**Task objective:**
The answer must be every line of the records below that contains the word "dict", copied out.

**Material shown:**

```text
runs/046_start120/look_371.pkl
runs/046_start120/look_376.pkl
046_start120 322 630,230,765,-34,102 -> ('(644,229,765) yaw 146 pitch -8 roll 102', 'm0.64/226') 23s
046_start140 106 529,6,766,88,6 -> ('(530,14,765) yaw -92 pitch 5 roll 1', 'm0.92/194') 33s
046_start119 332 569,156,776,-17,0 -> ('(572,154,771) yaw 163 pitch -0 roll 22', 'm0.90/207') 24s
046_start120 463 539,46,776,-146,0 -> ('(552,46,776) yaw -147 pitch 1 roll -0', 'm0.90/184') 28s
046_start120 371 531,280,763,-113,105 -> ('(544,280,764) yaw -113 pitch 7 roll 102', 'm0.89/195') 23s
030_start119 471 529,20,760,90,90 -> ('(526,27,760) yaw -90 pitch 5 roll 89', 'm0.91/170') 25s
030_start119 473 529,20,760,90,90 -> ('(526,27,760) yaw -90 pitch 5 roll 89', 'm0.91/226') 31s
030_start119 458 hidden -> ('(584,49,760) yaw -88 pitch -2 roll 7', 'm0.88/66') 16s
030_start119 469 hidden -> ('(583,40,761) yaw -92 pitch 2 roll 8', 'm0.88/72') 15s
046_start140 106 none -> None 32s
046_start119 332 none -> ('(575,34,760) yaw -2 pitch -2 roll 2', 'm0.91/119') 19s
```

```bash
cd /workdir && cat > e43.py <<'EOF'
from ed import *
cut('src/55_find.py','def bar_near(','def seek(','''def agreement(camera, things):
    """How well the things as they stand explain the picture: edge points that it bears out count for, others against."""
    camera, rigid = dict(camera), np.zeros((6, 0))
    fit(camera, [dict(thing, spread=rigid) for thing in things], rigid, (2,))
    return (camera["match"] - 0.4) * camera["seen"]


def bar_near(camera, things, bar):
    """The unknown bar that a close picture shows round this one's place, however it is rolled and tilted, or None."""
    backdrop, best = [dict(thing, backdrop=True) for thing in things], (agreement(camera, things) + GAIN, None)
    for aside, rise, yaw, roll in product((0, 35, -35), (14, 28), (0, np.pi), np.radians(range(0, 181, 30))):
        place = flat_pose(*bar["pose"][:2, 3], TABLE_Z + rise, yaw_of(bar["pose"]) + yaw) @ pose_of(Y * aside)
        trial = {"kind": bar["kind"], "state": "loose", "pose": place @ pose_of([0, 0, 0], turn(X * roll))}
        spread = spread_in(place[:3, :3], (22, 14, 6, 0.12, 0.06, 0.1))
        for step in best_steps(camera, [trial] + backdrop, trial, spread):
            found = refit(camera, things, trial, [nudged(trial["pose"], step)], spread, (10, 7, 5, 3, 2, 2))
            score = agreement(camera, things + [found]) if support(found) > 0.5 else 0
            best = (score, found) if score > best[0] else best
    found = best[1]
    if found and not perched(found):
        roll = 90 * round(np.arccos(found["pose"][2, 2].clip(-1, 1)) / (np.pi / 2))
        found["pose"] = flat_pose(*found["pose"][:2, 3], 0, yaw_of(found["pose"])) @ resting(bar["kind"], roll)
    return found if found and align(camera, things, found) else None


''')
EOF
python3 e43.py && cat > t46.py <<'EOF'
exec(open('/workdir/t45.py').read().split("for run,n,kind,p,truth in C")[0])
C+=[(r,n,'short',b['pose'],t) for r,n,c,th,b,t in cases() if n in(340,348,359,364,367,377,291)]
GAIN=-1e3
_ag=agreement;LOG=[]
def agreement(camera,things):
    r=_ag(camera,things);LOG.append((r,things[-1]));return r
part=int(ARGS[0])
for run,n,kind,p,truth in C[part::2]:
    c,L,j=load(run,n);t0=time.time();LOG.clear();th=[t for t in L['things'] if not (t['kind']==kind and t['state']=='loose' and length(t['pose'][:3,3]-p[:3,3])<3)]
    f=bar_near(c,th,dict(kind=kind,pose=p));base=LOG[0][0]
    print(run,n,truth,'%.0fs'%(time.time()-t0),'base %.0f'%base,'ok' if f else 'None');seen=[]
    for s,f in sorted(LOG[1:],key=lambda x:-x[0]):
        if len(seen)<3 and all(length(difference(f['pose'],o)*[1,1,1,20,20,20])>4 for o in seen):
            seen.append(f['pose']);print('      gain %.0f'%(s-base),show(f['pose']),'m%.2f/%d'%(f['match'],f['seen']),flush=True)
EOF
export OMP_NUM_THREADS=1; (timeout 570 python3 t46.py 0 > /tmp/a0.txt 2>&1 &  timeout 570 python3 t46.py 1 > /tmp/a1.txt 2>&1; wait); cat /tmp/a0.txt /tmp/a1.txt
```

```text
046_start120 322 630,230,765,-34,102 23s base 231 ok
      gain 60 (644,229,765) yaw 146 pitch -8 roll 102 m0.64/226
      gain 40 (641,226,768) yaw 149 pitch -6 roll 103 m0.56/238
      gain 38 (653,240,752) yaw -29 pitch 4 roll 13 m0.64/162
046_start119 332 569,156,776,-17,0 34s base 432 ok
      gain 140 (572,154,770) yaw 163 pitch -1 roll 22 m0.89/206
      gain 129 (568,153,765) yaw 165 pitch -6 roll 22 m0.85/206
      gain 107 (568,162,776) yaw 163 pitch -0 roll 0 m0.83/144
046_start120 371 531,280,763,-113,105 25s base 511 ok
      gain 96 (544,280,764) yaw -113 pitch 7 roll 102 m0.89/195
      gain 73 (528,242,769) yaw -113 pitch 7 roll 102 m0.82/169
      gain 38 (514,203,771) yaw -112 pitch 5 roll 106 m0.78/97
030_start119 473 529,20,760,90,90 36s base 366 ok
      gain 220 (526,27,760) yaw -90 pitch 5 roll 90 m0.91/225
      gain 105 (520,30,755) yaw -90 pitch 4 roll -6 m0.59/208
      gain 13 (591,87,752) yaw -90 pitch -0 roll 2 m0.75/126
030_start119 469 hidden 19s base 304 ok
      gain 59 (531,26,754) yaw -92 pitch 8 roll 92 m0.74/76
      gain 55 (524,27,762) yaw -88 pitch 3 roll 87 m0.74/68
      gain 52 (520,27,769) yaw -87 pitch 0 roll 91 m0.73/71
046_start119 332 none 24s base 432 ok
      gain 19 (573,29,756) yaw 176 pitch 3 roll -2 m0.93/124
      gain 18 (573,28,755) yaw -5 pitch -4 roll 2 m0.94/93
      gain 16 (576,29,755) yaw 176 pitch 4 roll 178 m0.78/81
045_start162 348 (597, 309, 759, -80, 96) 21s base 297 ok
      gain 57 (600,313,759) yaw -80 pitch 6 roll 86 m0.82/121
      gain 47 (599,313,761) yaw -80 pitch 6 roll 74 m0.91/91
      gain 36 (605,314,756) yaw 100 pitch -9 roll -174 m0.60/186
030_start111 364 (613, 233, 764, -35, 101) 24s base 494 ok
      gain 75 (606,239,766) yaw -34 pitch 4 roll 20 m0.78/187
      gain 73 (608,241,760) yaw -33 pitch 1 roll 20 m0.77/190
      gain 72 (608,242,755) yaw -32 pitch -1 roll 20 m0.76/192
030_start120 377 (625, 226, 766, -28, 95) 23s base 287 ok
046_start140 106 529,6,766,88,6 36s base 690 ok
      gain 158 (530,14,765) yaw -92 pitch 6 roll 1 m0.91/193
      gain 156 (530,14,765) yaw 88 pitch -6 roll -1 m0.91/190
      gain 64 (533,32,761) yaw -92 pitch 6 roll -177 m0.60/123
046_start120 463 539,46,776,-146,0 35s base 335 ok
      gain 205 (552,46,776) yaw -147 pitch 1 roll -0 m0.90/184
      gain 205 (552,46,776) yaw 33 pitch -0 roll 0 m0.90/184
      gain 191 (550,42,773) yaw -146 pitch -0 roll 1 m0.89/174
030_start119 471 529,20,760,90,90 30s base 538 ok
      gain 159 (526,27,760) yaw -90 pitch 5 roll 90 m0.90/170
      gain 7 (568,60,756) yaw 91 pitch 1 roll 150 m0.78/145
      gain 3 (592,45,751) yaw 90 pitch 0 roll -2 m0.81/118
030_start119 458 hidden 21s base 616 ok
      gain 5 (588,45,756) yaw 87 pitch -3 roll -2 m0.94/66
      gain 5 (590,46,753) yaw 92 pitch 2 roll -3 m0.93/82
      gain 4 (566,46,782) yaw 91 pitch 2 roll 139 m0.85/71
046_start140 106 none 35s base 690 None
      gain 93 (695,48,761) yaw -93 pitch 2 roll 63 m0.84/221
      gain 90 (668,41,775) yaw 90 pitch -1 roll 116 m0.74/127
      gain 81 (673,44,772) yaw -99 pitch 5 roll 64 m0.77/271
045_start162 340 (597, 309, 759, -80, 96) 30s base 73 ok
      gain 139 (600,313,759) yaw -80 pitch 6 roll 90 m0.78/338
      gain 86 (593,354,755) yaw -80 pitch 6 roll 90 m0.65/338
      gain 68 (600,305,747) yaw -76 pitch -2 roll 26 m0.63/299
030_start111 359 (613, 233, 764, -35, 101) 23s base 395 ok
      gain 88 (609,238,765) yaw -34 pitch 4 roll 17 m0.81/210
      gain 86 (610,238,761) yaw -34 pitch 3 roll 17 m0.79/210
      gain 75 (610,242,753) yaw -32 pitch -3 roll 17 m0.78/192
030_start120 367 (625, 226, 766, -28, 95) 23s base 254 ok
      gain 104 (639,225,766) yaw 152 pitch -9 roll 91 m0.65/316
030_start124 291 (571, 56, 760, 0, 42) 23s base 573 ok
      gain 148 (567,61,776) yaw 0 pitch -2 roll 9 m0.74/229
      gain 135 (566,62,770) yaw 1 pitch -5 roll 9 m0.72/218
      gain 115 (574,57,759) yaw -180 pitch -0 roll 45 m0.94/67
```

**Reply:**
    camera, rigid = dict(camera), np.zeros((6, 0))
    fit(camera, [dict(thing, spread=rigid) for thing in things], rigid, (2,))
    backdrop, best = [dict(thing, backdrop=True) for thing in things], (agreement(camera, things) + GAIN, None)
    f=bar_near(c,th,dict(kind=kind,pose=p));base=LOG[0][0]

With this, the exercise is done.